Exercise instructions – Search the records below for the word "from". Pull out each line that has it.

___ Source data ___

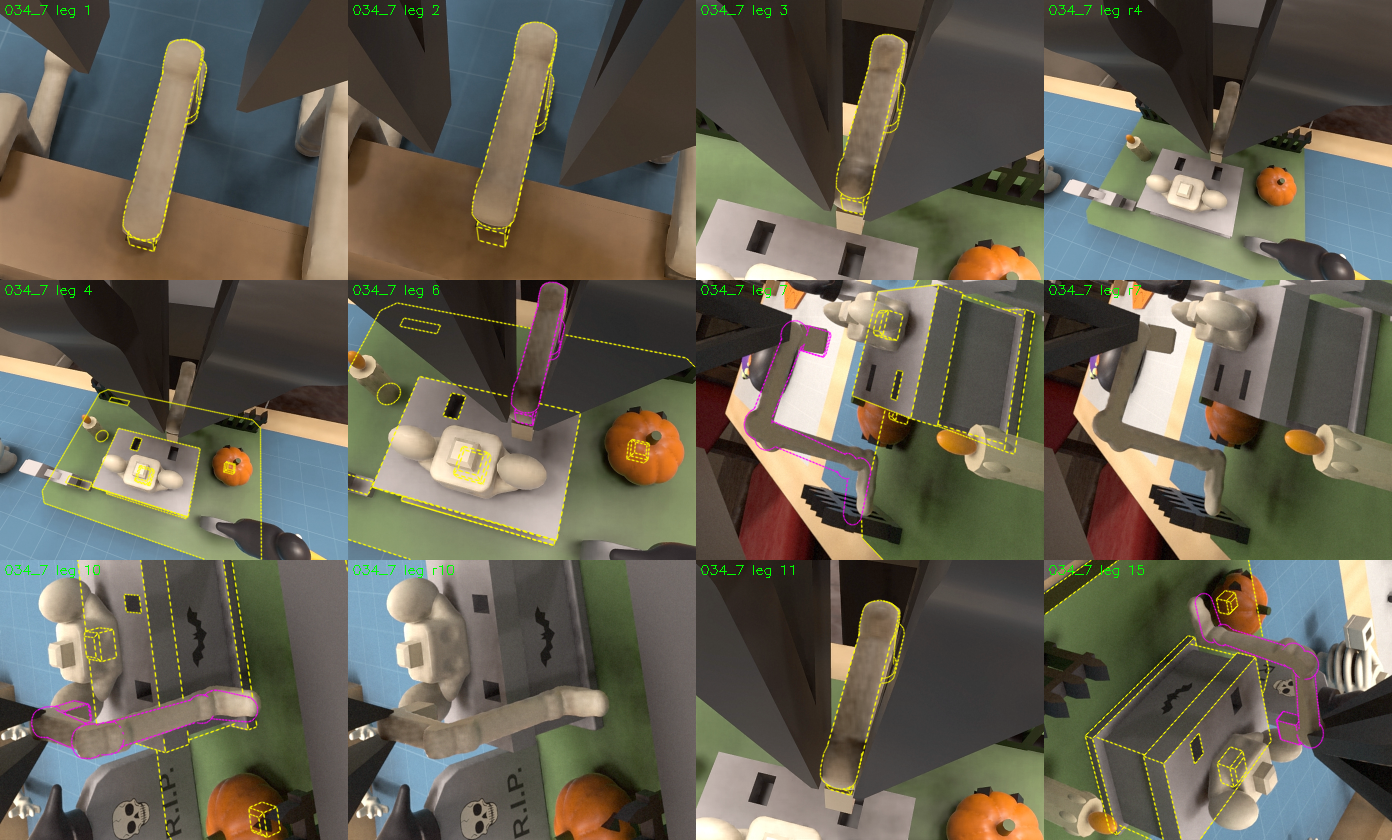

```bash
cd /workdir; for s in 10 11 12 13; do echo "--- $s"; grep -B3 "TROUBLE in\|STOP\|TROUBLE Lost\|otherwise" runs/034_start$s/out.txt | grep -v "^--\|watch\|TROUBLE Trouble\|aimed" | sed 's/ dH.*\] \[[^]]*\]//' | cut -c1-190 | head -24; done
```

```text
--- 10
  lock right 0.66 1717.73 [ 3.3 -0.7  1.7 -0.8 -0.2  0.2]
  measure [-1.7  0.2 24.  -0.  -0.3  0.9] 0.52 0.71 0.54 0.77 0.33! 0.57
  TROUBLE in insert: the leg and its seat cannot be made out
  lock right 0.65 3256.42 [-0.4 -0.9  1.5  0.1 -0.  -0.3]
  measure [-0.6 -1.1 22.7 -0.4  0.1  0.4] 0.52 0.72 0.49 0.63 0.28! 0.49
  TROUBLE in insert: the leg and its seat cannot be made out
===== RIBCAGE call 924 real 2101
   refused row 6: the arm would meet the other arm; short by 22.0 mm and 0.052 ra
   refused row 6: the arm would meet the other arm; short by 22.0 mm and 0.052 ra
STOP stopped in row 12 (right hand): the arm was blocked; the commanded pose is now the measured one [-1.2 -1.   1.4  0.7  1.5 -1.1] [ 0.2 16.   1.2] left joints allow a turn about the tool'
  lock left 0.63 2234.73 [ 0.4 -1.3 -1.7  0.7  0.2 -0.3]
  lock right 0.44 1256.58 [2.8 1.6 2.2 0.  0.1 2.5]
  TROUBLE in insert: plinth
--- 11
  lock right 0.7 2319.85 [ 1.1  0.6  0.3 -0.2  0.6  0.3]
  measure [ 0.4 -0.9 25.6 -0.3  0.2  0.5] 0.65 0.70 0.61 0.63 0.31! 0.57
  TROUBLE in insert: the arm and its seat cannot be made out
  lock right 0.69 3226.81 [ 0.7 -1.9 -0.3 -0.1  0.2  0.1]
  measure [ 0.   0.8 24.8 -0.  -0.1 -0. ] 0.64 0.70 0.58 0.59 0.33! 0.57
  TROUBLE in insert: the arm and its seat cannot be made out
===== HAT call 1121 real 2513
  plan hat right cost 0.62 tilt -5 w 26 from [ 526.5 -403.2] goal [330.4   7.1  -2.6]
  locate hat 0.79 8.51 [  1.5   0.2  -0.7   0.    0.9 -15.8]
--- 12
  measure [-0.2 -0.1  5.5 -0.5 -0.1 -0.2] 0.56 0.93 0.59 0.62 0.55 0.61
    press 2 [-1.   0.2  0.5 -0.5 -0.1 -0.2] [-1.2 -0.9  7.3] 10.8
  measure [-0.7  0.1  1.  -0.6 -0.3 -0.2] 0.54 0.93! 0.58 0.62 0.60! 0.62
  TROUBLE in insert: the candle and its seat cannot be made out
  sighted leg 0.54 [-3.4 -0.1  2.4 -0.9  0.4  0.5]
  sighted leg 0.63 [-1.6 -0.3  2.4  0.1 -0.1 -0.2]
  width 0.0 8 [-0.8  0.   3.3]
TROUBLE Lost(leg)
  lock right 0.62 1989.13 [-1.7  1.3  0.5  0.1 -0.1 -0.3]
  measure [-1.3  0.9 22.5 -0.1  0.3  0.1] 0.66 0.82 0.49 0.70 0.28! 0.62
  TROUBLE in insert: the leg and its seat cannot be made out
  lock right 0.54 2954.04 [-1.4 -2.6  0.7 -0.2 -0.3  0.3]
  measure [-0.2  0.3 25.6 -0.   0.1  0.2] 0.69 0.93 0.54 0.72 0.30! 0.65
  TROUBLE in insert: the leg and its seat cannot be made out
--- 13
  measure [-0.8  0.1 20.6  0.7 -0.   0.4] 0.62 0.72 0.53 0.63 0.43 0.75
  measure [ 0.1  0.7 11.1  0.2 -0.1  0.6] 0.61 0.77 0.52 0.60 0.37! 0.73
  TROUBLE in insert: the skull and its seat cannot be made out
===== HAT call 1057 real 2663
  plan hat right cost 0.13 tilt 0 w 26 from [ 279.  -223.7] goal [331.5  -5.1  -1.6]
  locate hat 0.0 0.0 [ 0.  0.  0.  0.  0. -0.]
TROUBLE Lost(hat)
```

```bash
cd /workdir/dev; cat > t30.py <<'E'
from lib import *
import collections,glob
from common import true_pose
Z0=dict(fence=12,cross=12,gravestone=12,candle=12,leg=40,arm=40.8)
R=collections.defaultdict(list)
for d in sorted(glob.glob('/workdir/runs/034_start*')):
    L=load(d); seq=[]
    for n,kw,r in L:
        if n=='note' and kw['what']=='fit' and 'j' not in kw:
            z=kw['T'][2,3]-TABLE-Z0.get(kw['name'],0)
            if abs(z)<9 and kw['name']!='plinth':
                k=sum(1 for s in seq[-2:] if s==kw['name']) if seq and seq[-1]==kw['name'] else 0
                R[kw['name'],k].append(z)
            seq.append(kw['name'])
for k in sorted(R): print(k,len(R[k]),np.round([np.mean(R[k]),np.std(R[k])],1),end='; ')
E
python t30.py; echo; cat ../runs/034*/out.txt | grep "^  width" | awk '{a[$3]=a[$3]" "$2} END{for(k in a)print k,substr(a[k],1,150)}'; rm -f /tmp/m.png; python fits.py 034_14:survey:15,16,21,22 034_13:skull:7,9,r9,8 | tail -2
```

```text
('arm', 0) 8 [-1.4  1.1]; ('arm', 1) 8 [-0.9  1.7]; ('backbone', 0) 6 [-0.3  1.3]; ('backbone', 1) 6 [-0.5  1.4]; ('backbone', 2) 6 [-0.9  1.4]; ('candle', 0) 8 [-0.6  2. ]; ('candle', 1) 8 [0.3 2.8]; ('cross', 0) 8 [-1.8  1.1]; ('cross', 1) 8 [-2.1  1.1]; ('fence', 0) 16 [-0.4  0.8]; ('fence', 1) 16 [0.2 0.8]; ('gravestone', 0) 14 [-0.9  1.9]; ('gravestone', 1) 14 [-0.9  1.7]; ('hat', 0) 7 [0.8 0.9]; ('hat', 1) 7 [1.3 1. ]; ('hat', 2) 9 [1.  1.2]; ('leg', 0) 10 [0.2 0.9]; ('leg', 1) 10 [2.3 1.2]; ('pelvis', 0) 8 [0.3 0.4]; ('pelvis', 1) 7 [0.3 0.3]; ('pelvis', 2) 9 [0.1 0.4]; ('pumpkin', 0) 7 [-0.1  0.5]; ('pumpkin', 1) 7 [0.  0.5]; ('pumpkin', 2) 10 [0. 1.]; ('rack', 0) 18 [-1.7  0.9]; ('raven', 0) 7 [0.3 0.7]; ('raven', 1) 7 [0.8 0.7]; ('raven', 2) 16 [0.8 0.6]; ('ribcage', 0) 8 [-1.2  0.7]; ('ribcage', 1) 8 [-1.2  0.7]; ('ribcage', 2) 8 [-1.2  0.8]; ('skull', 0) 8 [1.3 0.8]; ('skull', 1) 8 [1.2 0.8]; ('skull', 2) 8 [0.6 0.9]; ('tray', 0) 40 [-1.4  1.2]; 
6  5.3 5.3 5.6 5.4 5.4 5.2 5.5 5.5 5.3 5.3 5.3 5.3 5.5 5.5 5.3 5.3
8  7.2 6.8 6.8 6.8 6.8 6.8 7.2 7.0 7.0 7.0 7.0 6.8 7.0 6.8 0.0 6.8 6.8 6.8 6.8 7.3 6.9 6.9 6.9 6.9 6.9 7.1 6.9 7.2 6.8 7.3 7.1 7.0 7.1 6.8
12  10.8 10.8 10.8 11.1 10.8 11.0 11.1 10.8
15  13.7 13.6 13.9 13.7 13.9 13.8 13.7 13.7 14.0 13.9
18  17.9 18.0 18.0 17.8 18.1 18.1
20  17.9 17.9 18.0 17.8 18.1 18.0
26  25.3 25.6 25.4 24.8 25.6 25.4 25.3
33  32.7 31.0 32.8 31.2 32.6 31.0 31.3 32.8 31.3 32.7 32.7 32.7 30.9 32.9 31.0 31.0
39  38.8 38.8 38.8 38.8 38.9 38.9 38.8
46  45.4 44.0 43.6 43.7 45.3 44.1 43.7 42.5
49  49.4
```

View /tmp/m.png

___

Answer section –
  plan hat right cost 0.62 tilt -5 w 26 from [ 526.5 -403.2] goal [330.4   7.1  -2.6]
  plan hat right cost 0.13 tilt 0 w 26 from [ 279.  -223.7] goal [331.5  -5.1  -1.6]
from lib import *
from common import true_pose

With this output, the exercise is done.